Open YangQun1 opened 1 year ago

YangQun1 commented 1 year ago

Q1: The paper mentioned that: In FlashAttention-2, we instead split Q across 4 warps. But in LLM inference scenarios, the num_queries is usually equal to 1 except the first forward. How do we split it across 4 warps? Q2: The paper benchmarked the FlashAttention-2 and other attention implementations with different seqlen. Here the seqlen means num_queries or num_keys?

tridao commented 1 year ago

Q1: Indeed, for inference you want to split K/V and not Q. The current code still works as is (we implicitly pad Q to have length at least 128), but it could be much better. We have something planned for this to optimize for inference, hopefully will be out soon.

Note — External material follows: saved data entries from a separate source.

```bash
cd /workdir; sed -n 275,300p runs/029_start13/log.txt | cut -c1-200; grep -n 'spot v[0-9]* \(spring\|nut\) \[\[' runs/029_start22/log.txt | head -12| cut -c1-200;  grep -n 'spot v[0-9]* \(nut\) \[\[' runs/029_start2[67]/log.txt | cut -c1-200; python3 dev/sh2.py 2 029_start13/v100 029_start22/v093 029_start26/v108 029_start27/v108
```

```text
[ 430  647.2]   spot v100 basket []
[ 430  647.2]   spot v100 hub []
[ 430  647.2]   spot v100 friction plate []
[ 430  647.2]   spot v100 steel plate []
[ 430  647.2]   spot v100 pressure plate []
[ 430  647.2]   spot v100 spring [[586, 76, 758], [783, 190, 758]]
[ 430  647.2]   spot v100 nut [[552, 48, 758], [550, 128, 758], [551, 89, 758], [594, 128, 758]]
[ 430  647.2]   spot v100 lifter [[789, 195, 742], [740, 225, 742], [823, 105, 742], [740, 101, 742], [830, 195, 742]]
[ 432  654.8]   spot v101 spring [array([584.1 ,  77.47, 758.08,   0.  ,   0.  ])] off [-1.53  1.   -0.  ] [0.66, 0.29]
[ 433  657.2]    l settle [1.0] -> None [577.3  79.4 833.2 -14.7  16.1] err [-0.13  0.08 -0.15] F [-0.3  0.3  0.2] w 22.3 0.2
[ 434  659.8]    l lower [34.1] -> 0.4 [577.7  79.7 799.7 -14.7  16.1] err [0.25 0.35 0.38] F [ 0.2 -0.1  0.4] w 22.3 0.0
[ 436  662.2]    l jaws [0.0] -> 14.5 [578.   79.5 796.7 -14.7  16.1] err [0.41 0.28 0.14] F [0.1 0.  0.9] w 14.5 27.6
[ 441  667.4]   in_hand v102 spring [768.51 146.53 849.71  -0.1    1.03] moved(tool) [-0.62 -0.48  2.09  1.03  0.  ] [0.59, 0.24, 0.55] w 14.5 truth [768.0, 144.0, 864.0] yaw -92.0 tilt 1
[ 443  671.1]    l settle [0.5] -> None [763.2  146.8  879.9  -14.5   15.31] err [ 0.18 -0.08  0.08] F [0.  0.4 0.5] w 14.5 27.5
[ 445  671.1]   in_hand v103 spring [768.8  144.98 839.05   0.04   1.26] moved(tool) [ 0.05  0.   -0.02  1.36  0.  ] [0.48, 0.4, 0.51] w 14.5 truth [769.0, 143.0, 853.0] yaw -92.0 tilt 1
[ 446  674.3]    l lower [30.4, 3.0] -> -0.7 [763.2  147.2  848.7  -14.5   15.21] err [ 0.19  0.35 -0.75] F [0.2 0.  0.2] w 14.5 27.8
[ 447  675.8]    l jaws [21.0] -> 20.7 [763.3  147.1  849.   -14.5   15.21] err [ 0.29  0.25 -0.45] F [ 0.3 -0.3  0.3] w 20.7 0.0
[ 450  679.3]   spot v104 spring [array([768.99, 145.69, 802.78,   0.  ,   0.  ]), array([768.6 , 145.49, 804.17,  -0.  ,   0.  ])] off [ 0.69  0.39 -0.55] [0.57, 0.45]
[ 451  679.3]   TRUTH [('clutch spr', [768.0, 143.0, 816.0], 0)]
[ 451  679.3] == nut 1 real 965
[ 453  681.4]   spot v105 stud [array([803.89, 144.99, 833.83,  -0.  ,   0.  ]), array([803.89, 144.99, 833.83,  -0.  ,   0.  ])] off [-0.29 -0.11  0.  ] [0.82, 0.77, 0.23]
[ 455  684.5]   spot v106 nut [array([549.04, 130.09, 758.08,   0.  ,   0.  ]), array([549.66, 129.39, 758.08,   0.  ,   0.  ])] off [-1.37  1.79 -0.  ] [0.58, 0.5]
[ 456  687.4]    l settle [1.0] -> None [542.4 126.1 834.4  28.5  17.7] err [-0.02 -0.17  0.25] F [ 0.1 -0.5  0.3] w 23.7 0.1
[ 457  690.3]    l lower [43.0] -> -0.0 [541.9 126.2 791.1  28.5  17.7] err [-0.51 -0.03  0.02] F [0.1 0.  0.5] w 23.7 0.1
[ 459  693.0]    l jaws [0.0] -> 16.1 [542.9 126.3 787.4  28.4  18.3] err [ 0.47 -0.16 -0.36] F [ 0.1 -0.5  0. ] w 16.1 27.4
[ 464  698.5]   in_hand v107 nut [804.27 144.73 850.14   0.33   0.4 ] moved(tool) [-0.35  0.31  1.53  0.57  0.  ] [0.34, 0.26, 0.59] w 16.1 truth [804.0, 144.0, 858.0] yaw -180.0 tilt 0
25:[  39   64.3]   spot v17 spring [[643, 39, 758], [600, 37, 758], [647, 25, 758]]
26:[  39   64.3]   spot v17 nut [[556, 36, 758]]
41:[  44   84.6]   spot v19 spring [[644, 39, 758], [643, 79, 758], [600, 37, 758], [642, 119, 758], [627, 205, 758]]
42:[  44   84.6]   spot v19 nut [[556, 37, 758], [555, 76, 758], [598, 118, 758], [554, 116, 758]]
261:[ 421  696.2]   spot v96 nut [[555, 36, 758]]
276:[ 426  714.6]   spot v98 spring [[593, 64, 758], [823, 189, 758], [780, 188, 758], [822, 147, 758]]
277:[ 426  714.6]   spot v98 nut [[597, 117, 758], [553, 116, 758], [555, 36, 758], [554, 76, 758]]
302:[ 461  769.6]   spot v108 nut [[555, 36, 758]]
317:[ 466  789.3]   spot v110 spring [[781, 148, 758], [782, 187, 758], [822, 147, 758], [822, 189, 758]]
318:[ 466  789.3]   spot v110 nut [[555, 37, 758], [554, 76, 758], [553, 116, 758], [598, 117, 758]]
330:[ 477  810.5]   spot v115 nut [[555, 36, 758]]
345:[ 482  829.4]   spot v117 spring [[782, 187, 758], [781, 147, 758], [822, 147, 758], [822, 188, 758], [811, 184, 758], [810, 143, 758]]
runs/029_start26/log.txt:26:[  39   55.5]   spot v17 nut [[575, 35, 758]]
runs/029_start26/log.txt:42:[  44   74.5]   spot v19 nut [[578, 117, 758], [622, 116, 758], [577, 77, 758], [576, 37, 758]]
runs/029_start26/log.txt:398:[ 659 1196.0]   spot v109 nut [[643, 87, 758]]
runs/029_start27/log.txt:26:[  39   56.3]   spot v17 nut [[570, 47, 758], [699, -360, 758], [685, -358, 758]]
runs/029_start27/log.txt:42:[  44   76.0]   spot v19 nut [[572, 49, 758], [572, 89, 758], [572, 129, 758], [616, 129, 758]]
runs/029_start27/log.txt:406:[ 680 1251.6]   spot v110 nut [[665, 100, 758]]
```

Q2. We benchmarked with Q and K/V having the same length (as the case in e.g. GPT-style model training).

YangQun1 commented 1 year ago

@tridao I see, thank you. look forward to your optimization for inference :)

WindowsXp-Beta commented 1 year ago

Q1: ... we implicitly pad Q to have length at least 128 ...

I am wondering what's the smallest supported sequence length without padding. Maybe it can be tensor core's m size, e.g. 16 in shape(16, 16, 16)? That's because suppose there is only one warp in a thread block so for the M size, it needs at least tensor core's shape to use tensor core.